I have heard people say it is not worth trying to mate two unmatched case halves together. You have it even worse since you are mating across model years with the wrong trap door.
First headache is the cylinder spigots, the big holes where the cylinders mount. The factory machined those with two specific case halves mated together. The top surface is dead flat for the cylinder flange, and the hole is perfect, with no little "steps" where the two halves meet. I am told a rock-star machinist can pull the studs and machine the deck with a file-- I am doubtful of that. Otherwise you jig the assembled cases in a Bridgeport or other knee mill and deck the cylinder mating surfaces with a flycutter. If the steps across the halves are small enough to let the cylinders in, well, you lucked out. Otherwise you have to true up those big holes so the cylinders slide in.
OK, now the cylinders fit, but you have to make sure the flywheel bearing are co-linear. They can't be off centerline, even a few thousandths will screw things up. So there is a line hone you can buy from Eastern or most mechanics use a Sunnen hone with the right tool.
You have even more problems without a "mated" trap door. If you have cone dowels you have to find a cone dowel trap door. Either than or get the cones out, locate the right half in a mill, slap on the left half after removing the cones, and then move around the trap door until it matches the mainshaft and counter-shaft holes in the right case-- exactly. Then you hard-clamp the trap door and machine new dowel pin holes and install the dowels.

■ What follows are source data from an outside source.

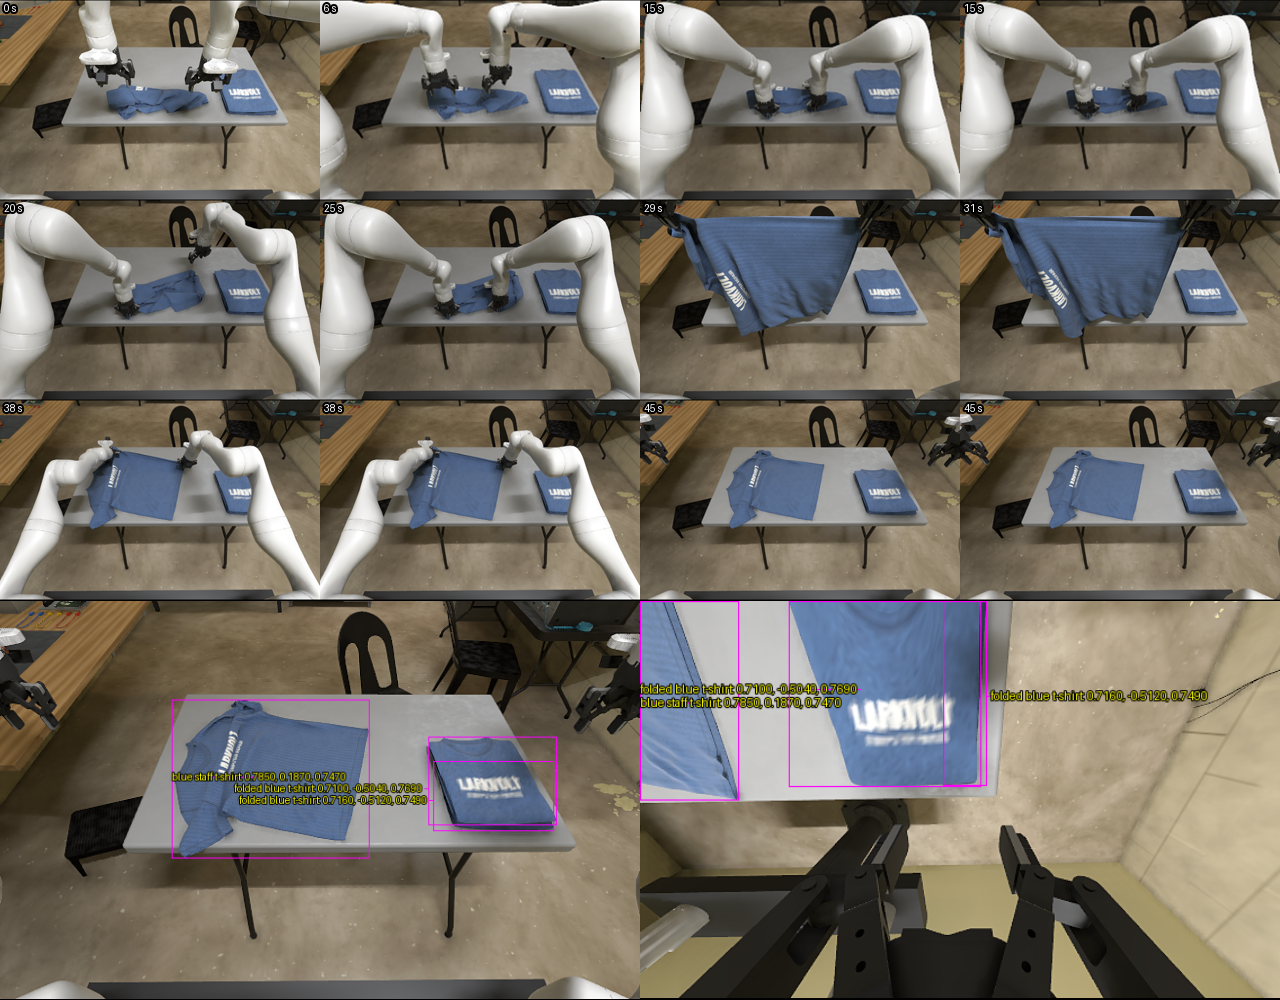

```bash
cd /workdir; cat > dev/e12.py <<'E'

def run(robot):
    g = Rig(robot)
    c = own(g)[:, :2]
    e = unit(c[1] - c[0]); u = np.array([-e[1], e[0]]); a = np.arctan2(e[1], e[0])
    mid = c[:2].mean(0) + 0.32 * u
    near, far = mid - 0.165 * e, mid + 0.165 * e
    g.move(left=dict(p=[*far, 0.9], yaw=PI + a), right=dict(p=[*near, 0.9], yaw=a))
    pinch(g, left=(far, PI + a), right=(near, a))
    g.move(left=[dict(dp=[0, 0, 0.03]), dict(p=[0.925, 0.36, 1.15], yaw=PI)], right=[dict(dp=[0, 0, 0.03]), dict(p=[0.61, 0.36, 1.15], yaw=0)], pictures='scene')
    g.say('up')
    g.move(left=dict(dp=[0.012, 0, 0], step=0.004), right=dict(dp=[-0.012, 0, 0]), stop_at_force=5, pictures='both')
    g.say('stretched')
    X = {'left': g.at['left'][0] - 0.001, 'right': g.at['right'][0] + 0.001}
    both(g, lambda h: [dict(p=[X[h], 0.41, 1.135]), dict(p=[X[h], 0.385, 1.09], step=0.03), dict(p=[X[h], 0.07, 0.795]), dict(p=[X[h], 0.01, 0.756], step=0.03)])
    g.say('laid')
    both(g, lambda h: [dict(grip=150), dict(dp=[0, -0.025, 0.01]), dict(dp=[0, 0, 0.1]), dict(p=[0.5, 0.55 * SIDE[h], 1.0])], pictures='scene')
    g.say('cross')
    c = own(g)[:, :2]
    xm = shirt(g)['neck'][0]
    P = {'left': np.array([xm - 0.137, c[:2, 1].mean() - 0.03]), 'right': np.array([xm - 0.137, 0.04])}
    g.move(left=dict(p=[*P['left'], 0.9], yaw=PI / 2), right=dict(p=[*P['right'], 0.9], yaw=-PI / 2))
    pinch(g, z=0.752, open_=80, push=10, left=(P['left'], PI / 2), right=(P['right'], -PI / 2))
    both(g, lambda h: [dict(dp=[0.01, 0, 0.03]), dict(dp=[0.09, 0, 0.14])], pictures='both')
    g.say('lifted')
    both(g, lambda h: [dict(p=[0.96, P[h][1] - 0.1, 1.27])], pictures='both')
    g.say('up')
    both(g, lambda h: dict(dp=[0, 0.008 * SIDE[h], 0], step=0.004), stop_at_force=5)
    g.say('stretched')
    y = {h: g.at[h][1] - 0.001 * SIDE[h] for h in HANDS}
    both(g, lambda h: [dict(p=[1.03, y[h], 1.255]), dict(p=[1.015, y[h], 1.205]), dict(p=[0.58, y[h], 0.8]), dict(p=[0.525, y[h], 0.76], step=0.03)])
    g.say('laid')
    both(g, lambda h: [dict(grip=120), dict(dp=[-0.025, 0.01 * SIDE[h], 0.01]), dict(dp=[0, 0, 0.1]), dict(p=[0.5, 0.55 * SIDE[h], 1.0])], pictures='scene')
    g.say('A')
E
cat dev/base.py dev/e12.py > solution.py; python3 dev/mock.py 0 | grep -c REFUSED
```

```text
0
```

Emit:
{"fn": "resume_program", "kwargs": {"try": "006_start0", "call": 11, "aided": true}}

Even that is not enough-- you need to assemble the empty cases and trap door and line-bore the mainshaft bearing. You can use the Eastern 200-dollar tool, or a Sunnen hone. I showed using the tool
in this article. There is a table on the last page showing the tools, including the one to hone the crankcases. Sorry, I don't lend tools or work on other people's bikes, but there are plenty of good machinists out there. You need a machinist, or a very very good mechanic.
If your left case has trap door cone dowels, I would beg one of these fine gentleman for a cone-style trap door-- then do the line-hone and you might be OK.